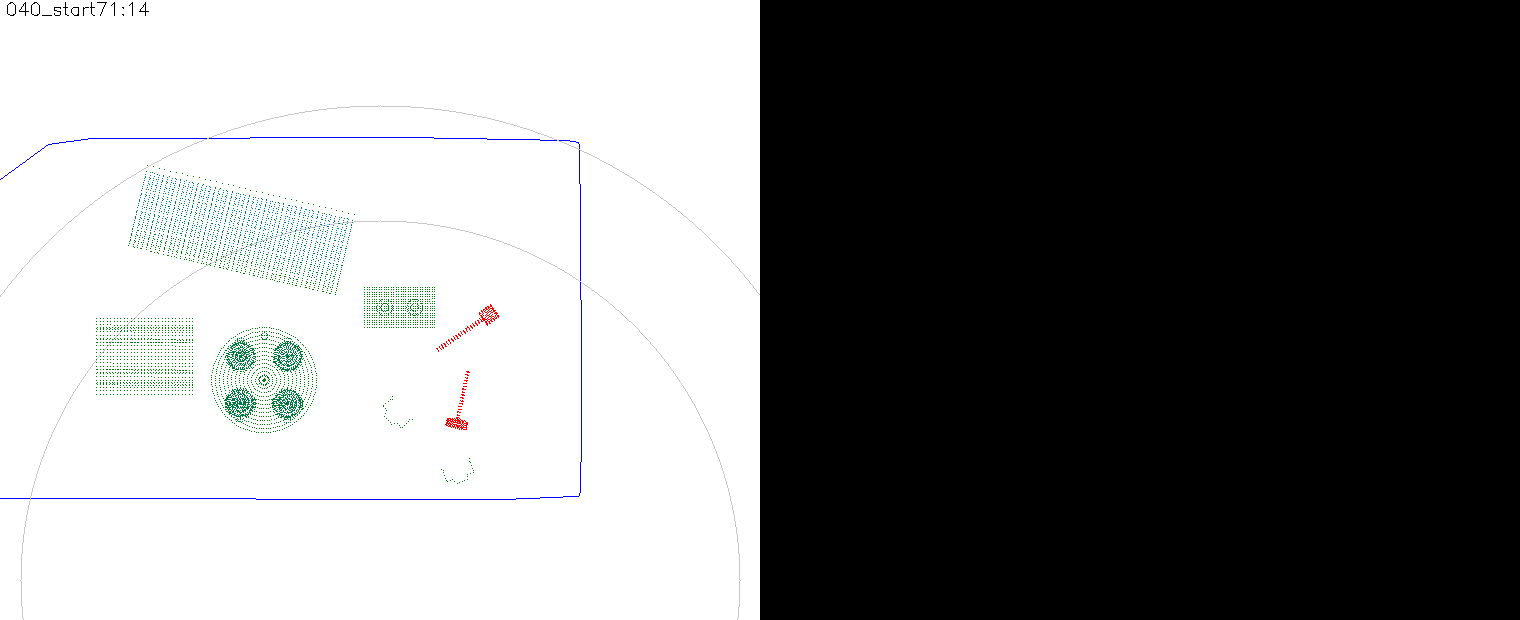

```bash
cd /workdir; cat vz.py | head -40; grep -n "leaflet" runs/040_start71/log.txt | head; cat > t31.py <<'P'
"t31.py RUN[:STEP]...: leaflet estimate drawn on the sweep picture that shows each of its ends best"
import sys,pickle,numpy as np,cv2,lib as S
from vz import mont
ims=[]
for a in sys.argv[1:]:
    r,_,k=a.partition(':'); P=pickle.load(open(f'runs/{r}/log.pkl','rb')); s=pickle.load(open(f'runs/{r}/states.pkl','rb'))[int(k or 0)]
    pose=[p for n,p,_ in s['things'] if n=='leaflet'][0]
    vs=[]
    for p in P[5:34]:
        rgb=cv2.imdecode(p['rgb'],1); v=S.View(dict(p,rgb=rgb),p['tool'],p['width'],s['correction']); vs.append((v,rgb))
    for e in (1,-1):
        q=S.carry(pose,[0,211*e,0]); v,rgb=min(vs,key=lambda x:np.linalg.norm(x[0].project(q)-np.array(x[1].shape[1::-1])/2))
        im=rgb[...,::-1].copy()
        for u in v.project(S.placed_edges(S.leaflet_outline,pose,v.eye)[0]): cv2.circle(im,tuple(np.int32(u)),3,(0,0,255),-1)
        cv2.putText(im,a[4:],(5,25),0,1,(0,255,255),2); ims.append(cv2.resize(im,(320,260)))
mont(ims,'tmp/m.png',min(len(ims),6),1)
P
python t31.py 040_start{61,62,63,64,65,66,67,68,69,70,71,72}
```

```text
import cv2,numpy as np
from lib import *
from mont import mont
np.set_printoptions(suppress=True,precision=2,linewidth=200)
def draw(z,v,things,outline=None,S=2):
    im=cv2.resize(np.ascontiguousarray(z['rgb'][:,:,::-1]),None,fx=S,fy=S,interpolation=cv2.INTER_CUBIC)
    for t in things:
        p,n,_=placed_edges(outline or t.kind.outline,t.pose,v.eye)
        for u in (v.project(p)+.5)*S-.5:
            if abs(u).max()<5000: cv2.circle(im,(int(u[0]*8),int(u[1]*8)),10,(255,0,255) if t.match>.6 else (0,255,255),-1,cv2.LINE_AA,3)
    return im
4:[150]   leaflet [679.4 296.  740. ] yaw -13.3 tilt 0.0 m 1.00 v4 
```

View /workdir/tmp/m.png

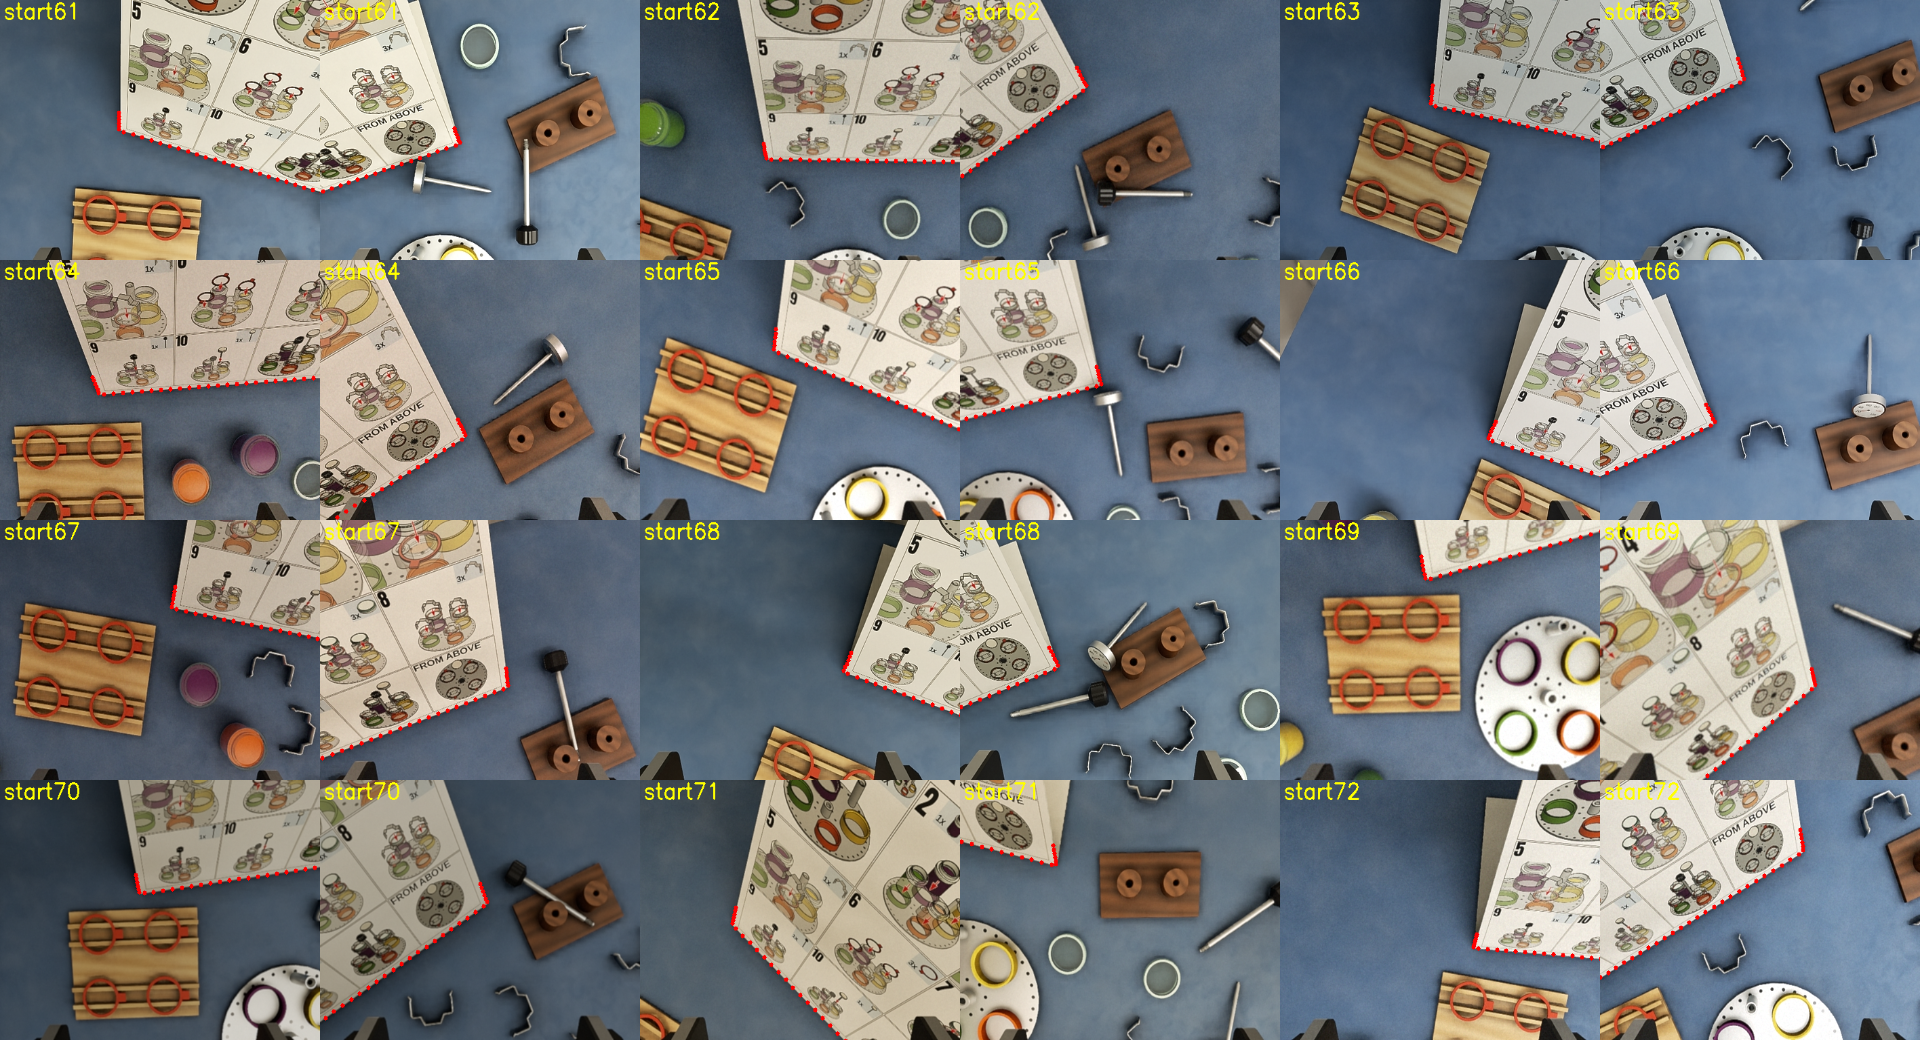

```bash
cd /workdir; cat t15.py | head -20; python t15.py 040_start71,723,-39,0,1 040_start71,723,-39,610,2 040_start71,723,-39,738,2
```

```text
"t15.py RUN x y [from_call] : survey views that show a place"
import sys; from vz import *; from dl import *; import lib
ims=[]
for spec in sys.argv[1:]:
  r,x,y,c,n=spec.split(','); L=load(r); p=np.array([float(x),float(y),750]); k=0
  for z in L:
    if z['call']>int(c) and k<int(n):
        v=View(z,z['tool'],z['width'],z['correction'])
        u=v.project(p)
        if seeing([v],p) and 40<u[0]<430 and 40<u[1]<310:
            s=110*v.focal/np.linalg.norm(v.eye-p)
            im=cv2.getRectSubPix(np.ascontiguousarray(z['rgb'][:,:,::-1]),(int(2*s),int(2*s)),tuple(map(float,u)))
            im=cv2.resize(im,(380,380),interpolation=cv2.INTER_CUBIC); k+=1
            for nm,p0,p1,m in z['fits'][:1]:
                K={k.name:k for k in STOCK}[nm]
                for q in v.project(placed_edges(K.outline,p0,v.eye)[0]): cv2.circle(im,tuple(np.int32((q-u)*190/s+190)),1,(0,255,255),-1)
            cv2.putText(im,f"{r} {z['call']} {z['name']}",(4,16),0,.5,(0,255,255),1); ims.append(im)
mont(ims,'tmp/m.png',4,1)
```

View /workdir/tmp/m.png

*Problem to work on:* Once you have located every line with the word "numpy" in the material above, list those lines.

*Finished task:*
import sys,pickle,numpy as np,cv2,lib as S
import cv2,numpy as np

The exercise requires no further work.